Except it wasn’t. He and Sandy had split up. He was living somewhere else. He might not even have a key any more.
“Sands?” Javier’s muffled voice was threaded with panic. More frantic knocking. “Sands, it’s me!”
Carefully Jake reached out, grabbed the lock, clicked the door open.
“Hey,” Javier said, pushing inside. “I’m so sorry I’m late, the job was—”
He trailed off, confused as to why the hallway was dark, why Sandy wasn’t there to greet him.
Jake made himself wait. He wanted Javier fully inside, silhouetted against the dimly lit street. The perfect target.
“Sandy?”
Javier took another step—and stopped dead.
He was looking down at the floor.
Jake followed his gaze. Alan—the neighbour. His body was still there, along with the patch of blood, grown tacky but still unmistakable.
“Sands! Kelly!” Javier Salinas shoved the front door open, barging into the house, and that’s when Jake sent the rebar flying at him.
He should have waited. He was trying to hit a moving target and had acted out of panic—panic and anger. The metal shot past Javier’s head, burying itself in the door frame. The man yelled, dancing backwards, falling down the front steps, getting to his feet and bolting back down the drive. Then he turned, eyes huge as if suddenly remembering his wife and daughter. Torn between blind terror and protecting his family.
Which is when the furious Jake came through the front door, the rebar whistling through the air ahead of him.

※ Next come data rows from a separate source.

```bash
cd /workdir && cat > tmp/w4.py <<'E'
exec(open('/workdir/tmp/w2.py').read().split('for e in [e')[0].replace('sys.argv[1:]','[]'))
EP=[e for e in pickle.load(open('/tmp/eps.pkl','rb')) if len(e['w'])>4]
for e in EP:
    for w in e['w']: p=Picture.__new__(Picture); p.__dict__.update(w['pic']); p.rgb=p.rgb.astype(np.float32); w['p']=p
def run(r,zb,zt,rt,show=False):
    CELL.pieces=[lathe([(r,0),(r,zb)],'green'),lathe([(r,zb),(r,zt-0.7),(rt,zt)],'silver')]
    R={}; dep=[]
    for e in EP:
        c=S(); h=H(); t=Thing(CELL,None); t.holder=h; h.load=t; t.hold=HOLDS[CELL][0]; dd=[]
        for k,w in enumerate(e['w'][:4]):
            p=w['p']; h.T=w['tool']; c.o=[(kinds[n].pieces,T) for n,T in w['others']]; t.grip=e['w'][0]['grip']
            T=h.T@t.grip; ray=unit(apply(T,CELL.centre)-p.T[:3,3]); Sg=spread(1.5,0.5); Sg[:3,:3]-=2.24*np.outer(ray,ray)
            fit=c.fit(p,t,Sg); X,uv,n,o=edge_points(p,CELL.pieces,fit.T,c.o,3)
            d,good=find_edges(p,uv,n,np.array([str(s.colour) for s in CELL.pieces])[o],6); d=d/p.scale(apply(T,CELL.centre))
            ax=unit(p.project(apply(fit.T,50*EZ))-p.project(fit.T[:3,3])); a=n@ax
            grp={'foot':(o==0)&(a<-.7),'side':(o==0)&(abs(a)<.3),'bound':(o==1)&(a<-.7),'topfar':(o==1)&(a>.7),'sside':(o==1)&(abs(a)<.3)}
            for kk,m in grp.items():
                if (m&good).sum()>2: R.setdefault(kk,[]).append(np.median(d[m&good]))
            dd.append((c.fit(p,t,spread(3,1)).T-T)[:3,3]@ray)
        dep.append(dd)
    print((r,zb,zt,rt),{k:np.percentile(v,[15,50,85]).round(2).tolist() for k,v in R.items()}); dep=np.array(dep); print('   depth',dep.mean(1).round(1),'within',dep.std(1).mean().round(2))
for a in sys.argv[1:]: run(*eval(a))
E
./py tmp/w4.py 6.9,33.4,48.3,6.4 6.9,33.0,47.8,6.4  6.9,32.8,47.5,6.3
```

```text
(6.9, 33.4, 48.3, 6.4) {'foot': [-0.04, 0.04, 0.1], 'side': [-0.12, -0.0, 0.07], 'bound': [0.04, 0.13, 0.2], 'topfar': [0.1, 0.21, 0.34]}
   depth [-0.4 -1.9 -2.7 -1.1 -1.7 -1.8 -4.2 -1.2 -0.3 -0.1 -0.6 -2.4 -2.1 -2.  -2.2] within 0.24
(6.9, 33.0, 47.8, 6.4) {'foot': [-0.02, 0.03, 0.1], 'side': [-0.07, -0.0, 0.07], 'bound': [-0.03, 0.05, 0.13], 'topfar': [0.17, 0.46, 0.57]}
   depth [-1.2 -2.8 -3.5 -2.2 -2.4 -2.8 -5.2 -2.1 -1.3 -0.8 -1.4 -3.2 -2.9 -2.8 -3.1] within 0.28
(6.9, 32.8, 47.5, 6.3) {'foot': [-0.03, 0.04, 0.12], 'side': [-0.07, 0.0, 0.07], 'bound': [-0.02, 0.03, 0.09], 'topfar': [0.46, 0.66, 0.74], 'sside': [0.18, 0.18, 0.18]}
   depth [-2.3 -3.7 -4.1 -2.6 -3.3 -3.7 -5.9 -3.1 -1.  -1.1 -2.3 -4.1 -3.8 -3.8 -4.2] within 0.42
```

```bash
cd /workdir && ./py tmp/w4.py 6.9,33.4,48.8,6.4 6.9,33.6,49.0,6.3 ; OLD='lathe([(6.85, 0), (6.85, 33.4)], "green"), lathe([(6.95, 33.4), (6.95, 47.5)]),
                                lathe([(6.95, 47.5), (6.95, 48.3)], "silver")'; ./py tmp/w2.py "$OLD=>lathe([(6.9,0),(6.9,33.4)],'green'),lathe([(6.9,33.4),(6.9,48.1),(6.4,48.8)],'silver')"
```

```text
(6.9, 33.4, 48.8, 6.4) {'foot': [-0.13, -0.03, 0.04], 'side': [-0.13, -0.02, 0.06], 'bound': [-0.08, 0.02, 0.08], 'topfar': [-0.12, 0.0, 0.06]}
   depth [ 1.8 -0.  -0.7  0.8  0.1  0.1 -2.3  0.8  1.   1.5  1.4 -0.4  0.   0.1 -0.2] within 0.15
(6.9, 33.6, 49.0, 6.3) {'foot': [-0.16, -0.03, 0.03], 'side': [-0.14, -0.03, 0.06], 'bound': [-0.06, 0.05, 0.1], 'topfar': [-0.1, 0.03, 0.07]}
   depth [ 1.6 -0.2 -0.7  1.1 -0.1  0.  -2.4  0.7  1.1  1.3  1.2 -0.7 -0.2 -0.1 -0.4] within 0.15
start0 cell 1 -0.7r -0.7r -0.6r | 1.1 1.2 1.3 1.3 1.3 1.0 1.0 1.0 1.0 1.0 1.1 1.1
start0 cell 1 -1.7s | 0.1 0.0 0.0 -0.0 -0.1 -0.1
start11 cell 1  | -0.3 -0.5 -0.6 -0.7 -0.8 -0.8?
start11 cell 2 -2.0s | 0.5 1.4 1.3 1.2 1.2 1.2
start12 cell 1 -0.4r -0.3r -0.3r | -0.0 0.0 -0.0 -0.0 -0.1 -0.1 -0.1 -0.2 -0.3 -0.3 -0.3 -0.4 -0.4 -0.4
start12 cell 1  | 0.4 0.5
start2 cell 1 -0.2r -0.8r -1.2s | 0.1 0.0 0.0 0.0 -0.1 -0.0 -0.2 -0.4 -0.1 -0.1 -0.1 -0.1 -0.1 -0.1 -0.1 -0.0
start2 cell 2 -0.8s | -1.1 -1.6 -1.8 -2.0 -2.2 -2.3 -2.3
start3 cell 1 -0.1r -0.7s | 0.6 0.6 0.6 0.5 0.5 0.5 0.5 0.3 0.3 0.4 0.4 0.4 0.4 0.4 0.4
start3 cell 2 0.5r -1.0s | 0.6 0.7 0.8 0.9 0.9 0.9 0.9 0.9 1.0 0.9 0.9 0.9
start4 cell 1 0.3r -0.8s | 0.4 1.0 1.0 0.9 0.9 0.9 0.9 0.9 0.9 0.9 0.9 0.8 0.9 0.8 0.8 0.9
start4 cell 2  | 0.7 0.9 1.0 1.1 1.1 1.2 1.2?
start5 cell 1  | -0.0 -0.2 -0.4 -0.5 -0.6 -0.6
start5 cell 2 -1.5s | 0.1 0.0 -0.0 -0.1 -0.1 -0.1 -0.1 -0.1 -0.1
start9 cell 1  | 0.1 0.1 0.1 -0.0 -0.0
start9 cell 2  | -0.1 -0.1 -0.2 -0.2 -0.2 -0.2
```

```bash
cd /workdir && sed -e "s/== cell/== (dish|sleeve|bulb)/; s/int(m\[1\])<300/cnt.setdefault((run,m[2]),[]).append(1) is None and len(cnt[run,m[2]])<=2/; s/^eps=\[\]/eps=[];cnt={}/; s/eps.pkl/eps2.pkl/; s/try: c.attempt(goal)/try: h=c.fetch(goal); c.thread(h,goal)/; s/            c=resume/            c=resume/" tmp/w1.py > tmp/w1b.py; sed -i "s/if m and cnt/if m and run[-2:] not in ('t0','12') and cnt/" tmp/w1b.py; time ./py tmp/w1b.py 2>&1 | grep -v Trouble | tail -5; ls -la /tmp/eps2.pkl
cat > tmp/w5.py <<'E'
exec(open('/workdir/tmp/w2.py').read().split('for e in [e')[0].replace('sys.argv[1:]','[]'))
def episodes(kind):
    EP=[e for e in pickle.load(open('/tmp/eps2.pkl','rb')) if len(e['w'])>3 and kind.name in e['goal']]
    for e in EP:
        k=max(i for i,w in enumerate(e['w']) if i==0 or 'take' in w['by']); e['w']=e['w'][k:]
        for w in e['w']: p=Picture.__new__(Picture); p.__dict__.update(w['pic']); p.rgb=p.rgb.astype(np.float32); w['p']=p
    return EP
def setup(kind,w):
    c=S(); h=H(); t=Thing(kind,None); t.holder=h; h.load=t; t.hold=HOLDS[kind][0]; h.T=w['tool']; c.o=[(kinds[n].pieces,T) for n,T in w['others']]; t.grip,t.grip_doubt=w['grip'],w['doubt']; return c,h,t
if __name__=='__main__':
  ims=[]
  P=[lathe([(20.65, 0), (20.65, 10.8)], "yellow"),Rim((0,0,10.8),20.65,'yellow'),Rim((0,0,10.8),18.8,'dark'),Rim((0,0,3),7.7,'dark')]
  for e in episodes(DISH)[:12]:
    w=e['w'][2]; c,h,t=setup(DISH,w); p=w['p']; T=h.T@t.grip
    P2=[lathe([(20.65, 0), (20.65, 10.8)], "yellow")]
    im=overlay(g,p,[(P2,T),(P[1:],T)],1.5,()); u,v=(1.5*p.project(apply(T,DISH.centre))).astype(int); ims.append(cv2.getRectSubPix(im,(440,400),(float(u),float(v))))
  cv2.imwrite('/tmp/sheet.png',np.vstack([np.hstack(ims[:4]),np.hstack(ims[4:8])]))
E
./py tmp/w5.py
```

Salinas ducked, and the rebar shattered the driver-side window of his truck, a big Ford F150. Under the dim street lights, the health department logo on the door gleamed a dull white.
Javier bolted, the terror taking over. He took off, sprinting into the street, moving with a gait that said he wasn’t used to running.
Jake was dimly aware how thick the smoke had got. The air had a hot syrupy quality, like he’d have to swim through it to make any progress. Salinas was going to run? From him? Running wasn’t going to help. It was way, way too late for that.
Jake reached out with his Gift, picking up the first thing it touched: the tall metal flagpole embedded in the dirt. His intention was to throw it point first—a bigger version of the rebar—but at the last instant, as Javier turned left, he had a flash of inspiration. He swung the flagpole in a wide arc, putting so much force into it that he felt the metal torque.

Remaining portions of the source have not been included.